Proyecciones y reconfiguraciones del escenario político peronista
El despliegue observable en estos días configura un escenario de alta incertidumbre para el peronismo bonaerense y nacional. La existencia de dos construcciones paralelas, la del ala kirchnerista motorizada por Máximo y la del gobernador Kicillof, abre interrogantes sobre la capacidad de unificación que ambos espacios puedan demostrar en el mediano plazo. Tres años de distancia respecto de 2027 permiten aún márgenes de reconfiguración, negociación y síntesis, pero también crean condiciones donde las posiciones pueden endurecerse si los liderazgos involucrados perciben que sus márgenes de influencia se erosionan.
La imposibilidad formal de que Cristina Kirchner sea candidata presidencial—dada su inhabilitación legal—añade un componente adicional de paradoja a la estrategia: impulsar públicamente su nombre funciona como operación de posicionamiento de poder dentro del movimiento, pero no puede consumarse en un acto electoral tradicional sin una previa resolución de su situación legal. Esto deja abierta la posibilidad de que la candidatura de Cristina actúe como catalizador temporal de adhesiones que luego se reordenen alrededor de otros nombres cuando la realidad electoral demande definiciones concretas. Alternativamente, podría ocurrir que el impulso kirchnerista logre presionar hacia cambios en los marcos legales que permitan su participación, transformando la batalla electoral en una batalla judicial que precede al voto.

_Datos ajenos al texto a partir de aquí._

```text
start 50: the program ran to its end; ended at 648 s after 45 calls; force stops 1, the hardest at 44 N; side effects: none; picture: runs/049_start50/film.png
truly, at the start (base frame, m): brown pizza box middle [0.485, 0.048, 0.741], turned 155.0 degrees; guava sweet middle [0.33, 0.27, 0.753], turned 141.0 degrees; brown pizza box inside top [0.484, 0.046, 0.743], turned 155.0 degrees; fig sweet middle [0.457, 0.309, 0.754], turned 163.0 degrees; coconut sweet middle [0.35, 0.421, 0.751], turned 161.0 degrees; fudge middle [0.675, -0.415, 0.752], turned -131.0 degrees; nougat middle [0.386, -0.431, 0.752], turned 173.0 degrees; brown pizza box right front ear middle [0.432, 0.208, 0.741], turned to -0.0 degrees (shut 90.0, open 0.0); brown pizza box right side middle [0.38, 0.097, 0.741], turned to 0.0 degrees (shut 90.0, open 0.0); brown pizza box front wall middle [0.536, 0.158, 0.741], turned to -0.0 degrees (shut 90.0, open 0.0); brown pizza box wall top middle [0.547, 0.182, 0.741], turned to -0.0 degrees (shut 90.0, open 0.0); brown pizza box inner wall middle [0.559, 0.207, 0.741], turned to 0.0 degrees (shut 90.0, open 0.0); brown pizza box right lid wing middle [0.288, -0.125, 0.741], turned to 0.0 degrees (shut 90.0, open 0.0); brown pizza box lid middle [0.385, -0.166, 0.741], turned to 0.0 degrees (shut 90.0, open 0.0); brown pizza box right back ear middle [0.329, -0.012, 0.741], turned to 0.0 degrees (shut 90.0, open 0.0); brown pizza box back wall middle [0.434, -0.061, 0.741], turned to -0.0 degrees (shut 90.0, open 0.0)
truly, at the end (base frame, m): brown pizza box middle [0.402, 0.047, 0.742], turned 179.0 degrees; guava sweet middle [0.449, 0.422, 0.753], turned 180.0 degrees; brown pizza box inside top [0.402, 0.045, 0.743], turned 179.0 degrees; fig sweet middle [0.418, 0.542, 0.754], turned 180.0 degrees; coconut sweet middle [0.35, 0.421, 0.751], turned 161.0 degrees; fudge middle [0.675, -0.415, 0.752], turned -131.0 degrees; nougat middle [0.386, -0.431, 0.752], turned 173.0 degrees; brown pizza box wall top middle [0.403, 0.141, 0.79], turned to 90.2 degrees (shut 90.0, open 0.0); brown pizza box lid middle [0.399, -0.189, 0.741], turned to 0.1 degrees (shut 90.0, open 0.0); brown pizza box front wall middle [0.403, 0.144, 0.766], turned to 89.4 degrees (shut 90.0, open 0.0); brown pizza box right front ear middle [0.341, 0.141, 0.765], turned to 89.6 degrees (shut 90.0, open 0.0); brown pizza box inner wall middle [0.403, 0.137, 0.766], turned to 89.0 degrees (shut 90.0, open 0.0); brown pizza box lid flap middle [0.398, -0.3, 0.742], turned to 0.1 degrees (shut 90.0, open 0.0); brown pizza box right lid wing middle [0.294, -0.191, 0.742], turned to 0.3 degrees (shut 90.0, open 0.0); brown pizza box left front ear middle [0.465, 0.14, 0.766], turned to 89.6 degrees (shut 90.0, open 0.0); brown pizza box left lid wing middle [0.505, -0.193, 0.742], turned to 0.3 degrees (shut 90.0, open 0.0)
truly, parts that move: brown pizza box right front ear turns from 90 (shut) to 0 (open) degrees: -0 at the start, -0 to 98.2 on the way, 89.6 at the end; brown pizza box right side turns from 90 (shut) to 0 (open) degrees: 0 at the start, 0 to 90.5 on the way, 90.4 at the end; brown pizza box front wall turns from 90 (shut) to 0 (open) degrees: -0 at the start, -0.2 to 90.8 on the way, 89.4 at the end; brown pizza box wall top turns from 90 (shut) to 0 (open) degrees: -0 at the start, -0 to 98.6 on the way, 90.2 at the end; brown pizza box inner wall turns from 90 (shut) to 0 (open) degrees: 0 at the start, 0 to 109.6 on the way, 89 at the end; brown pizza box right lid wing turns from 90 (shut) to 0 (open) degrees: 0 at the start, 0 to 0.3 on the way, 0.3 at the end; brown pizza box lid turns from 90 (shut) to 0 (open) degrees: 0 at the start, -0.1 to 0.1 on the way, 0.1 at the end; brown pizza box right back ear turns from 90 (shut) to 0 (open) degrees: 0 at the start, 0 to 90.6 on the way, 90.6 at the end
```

Las consecuencias de esta dinámica interna se ramifican hacia múltiples direcciones. Por un lado, un peronismo dividido enfrenta menores posibilidades de capturar votos en la elección presidencial si sus fuerzas se fracturan en candidaturas competitivas. Por otro, la movilización interna que genera la disputa entre proyectos puede activar militancias que de otro modo permanecerían dormidas. Igualmente, la capacidad negociadora de ambos espacios frente al gobierno nacional puede verse afectada por la necesidad de preservar posiciones internas. La visibilidad de Máximo en territorios bonaerenses contribuye a consolidar su perfil público y a acumular capital político, independientemente de cómo termine resuelta la contienda de 2027; paralelamente, Kicillof continúa ejerciendo la gobernación provincial desde posiciones que le permiten anunciar políticas y acciones que generan retroalimentación positiva en la gestión. Ambos escenarios son viables y ninguno puede descartarse a estas alturas del ciclo político.